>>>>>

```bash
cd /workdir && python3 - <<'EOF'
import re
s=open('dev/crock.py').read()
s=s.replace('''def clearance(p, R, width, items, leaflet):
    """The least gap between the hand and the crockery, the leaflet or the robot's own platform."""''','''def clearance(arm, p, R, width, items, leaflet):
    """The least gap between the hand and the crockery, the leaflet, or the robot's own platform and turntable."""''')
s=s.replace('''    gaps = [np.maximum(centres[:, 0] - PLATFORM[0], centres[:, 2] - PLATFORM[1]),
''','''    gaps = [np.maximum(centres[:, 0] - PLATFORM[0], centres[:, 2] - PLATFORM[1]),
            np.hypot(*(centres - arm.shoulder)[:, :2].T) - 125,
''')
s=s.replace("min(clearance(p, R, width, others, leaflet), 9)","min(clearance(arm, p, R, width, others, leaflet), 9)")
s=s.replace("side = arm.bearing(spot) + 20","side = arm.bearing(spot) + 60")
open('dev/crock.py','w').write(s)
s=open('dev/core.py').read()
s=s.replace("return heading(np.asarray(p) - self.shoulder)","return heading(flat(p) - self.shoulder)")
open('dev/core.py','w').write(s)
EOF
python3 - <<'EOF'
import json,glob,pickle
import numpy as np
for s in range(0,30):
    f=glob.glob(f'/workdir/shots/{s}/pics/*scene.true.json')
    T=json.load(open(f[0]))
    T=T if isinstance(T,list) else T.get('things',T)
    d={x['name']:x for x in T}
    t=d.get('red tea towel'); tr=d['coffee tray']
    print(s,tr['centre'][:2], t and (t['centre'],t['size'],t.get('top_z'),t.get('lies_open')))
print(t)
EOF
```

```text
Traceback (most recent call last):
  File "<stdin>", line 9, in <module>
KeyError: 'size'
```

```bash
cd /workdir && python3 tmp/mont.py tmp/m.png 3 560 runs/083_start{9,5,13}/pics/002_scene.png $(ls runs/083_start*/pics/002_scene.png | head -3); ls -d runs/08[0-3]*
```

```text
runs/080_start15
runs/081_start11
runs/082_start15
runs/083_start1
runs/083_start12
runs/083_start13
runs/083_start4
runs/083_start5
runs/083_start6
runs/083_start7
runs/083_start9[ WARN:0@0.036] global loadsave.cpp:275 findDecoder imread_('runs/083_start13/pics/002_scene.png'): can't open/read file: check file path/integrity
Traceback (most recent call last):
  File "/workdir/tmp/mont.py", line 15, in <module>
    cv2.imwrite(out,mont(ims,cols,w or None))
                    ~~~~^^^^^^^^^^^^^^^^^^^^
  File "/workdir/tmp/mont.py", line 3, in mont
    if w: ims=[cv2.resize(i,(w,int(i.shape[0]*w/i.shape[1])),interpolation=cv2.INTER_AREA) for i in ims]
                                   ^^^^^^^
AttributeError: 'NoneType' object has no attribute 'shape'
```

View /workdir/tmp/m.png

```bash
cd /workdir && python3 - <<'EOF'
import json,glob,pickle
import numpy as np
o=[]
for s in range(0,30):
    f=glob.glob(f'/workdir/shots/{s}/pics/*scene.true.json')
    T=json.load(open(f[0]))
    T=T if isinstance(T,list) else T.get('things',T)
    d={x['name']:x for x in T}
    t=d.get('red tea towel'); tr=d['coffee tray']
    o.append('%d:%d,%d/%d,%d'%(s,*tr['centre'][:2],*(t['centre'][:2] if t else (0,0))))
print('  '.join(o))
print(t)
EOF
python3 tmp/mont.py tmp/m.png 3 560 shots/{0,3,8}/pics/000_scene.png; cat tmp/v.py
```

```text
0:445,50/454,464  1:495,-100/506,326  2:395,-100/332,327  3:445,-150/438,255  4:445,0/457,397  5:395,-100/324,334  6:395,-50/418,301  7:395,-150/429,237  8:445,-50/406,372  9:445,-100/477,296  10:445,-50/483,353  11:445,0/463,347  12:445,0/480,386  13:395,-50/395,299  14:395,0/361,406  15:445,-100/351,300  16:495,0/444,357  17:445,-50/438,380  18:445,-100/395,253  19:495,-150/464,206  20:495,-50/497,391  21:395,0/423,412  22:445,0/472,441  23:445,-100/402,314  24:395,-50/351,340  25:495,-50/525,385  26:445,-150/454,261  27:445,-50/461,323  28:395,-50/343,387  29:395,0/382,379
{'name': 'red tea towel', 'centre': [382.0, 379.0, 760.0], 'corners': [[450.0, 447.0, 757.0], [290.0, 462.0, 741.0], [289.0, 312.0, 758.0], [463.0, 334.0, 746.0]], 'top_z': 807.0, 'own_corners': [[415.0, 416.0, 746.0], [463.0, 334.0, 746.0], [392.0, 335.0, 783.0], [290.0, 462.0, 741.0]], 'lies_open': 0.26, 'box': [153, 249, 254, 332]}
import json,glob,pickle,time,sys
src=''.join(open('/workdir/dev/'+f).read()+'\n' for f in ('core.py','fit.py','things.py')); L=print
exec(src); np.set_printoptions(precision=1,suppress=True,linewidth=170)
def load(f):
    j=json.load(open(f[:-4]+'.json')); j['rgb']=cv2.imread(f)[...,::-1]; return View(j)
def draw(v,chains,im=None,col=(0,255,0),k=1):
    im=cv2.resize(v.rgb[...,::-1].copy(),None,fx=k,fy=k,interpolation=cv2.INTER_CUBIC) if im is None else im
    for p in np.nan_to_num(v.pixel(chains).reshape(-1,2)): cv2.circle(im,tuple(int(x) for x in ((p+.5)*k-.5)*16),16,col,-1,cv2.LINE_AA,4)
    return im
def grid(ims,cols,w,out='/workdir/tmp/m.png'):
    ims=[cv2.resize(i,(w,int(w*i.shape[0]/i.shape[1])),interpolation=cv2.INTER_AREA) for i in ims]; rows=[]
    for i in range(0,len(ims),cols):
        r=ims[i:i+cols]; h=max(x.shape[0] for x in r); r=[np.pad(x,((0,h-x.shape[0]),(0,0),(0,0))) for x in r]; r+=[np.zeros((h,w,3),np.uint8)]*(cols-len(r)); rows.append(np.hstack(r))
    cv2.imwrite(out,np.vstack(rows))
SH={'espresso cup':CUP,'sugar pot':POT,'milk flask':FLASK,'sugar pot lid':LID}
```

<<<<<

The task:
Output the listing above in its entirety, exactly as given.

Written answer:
```bash
cd /workdir && python3 - <<'EOF'
import re
s=open('dev/crock.py').read()
s=s.replace('''def clearance(p, R, width, items, leaflet):
    """The least gap between the hand and the crockery, the leaflet or the robot's own platform."""''','''def clearance(arm, p, R, width, items, leaflet):
    """The least gap between the hand and the crockery, the leaflet, or the robot's own platform and turntable."""''')
s=s.replace('''    gaps = [np.maximum(centres[:, 0] - PLATFORM[0], centres[:, 2] - PLATFORM[1]),
''','''    gaps = [np.maximum(centres[:, 0] - PLATFORM[0], centres[:, 2] - PLATFORM[1]),
            np.hypot(*(centres - arm.shoulder)[:, :2].T) - 125,
''')
s=s.replace("min(clearance(p, R, width, others, leaflet), 9)","min(clearance(arm, p, R, width, others, leaflet), 9)")
s=s.replace("side = arm.bearing(spot) + 20","side = arm.bearing(spot) + 60")
open('dev/crock.py','w').write(s)
s=open('dev/core.py').read()
s=s.replace("return heading(np.asarray(p) - self.shoulder)","return heading(flat(p) - self.shoulder)")
open('dev/core.py','w').write(s)
EOF
python3 - <<'EOF'
import json,glob,pickle
import numpy as np
for s in range(0,30):
    f=glob.glob(f'/workdir/shots/{s}/pics/*scene.true.json')
    T=json.load(open(f[0]))
    T=T if isinstance(T,list) else T.get('things',T)
    d={x['name']:x for x in T}
    t=d.get('red tea towel'); tr=d['coffee tray']
    print(s,tr['centre'][:2], t and (t['centre'],t['size'],t.get('top_z'),t.get('lies_open')))
print(t)
EOF
```

```text
Traceback (most recent call last):
  File "<stdin>", line 9, in <module>
KeyError: 'size'
```

```bash
cd /workdir && python3 tmp/mont.py tmp/m.png 3 560 runs/083_start{9,5,13}/pics/002_scene.png $(ls runs/083_start*/pics/002_scene.png | head -3); ls -d runs/08[0-3]*
```

```text
runs/080_start15
runs/081_start11
runs/082_start15
runs/083_start1
runs/083_start12
runs/083_start13
runs/083_start4
runs/083_start5
runs/083_start6
runs/083_start7
runs/083_start9[ WARN:0@0.036] global loadsave.cpp:275 findDecoder imread_('runs/083_start13/pics/002_scene.png'): can't open/read file: check file path/integrity
Traceback (most recent call last):
  File "/workdir/tmp/mont.py", line 15, in <module>
    cv2.imwrite(out,mont(ims,cols,w or None))
                    ~~~~^^^^^^^^^^^^^^^^^^^^
  File "/workdir/tmp/mont.py", line 3, in mont
    if w: ims=[cv2.resize(i,(w,int(i.shape[0]*w/i.shape[1])),interpolation=cv2.INTER_AREA) for i in ims]
                                   ^^^^^^^
AttributeError: 'NoneType' object has no attribute 'shape'
```

View /workdir/tmp/m.png

```bash
cd /workdir && python3 - <<'EOF'
import json,glob,pickle
import numpy as np
o=[]
for s in range(0,30):
    f=glob.glob(f'/workdir/shots/{s}/pics/*scene.true.json')
    T=json.load(open(f[0]))
    T=T if isinstance(T,list) else T.get('things',T)
    d={x['name']:x for x in T}
    t=d.get('red tea towel'); tr=d['coffee tray']
    o.append('%d:%d,%d/%d,%d'%(s,*tr['centre'][:2],*(t['centre'][:2] if t else (0,0))))
print('  '.join(o))
print(t)
EOF
python3 tmp/mont.py tmp/m.png 3 560 shots/{0,3,8}/pics/000_scene.png; cat tmp/v.py
```

```text
0:445,50/454,464  1:495,-100/506,326  2:395,-100/332,327  3:445,-150/438,255  4:445,0/457,397  5:395,-100/324,334  6:395,-50/418,301  7:395,-150/429,237  8:445,-50/406,372  9:445,-100/477,296  10:445,-50/483,353  11:445,0/463,347  12:445,0/480,386  13:395,-50/395,299  14:395,0/361,406  15:445,-100/351,300  16:495,0/444,357  17:445,-50/438,380  18:445,-100/395,253  19:495,-150/464,206  20:495,-50/497,391  21:395,0/423,412  22:445,0/472,441  23:445,-100/402,314  24:395,-50/351,340  25:495,-50/525,385  26:445,-150/454,261  27:445,-50/461,323  28:395,-50/343,387  29:395,0/382,379
{'name': 'red tea towel', 'centre': [382.0, 379.0, 760.0], 'corners': [[450.0, 447.0, 757.0], [290.0, 462.0, 741.0], [289.0, 312.0, 758.0], [463.0, 334.0, 746.0]], 'top_z': 807.0, 'own_corners': [[415.0, 416.0, 746.0], [463.0, 334.0, 746.0], [392.0, 335.0, 783.0], [290.0, 462.0, 741.0]], 'lies_open': 0.26, 'box': [153, 249, 254, 332]}
import json,glob,pickle,time,sys
src=''.join(open('/workdir/dev/'+f).read()+'\n' for f in ('core.py','fit.py','things.py')); L=print
exec(src); np.set_printoptions(precision=1,suppress=True,linewidth=170)
def load(f):
    j=json.load(open(f[:-4]+'.json')); j['rgb']=cv2.imread(f)[...,::-1]; return View(j)
def draw(v,chains,im=None,col=(0,255,0),k=1):
    im=cv2.resize(v.rgb[...,::-1].copy(),None,fx=k,fy=k,interpolation=cv2.INTER_CUBIC) if im is None else im
    for p in np.nan_to_num(v.pixel(chains).reshape(-1,2)): cv2.circle(im,tuple(int(x) for x in ((p+.5)*k-.5)*16),16,col,-1,cv2.LINE_AA,4)
    return im
def grid(ims,cols,w,out='/workdir/tmp/m.png'):
    ims=[cv2.resize(i,(w,int(w*i.shape[0]/i.shape[1])),interpolation=cv2.INTER_AREA) for i in ims]; rows=[]
    for i in range(0,len(ims),cols):
        r=ims[i:i+cols]; h=max(x.shape[0] for x in r); r=[np.pad(x,((0,h-x.shape[0]),(0,0),(0,0))) for x in r]; r+=[np.zeros((h,w,3),np.uint8)]*(cols-len(r)); rows.append(np.hstack(r))
    cv2.imwrite(out,np.vstack(rows))
SH={'espresso cup':CUP,'sugar pot':POT,'milk flask':FLASK,'sugar pot lid':LID}
```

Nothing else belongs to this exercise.